Pensó en la posibilidad de echar a correr, pero ¿adónde? En aquel laberinto de callejuelas se perdería sin remedio. A medida que se aproximaban al mercado, las calles cada vez estaban más llenas de gente. Vio a un grupo de mujeres algo más jóvenes que ella; parecían turistas. Podía correr hasta ellas, pero luego ¿qué?

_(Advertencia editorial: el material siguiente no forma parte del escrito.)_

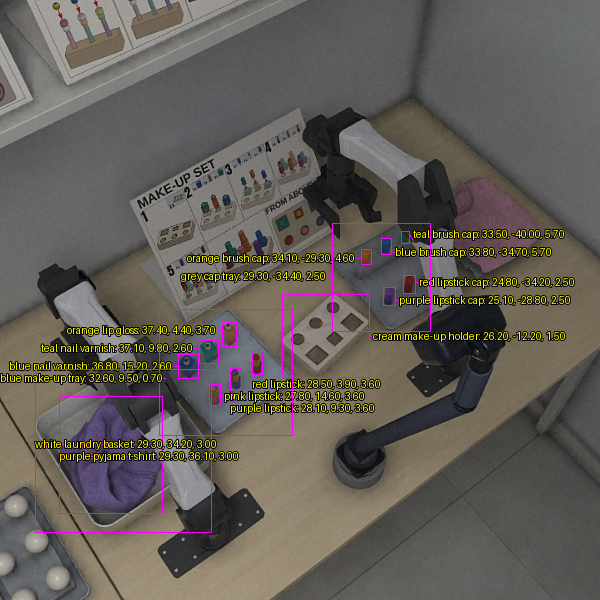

Nabilla conducía por un camino que giraba y serpenteaba entre los puestos de los comerciantes, rebosantes de bongos de piel de cabra, gruesas alfombras y recuerdos tallados en madera. Había parejas de ancianos que paseaban tranquilamente; incluso un grupo de turistas japoneses. Según parecía, los informes que había leído en el avión estaban en lo cierto: la actividad de aquel mercado, que en los años de la Intifada había cesado casi por completo, se recuperaba a medida que los turistas volvían a pasear por la Ciudad Vieja. El mérito correspondía a las conversaciones en Govemment House: la simple perspectiva de la paz era suficiente para que la gente volviera, ya fueran cristianos deseosos de recorrer la vía Dolorosa, musulmanes que iban a rezar a la Cúpula de la Roca o judíos impacientes por deslizar una nota con unas palabras dirigidas a Dios en las grietas del Muro de las Lamentaciones.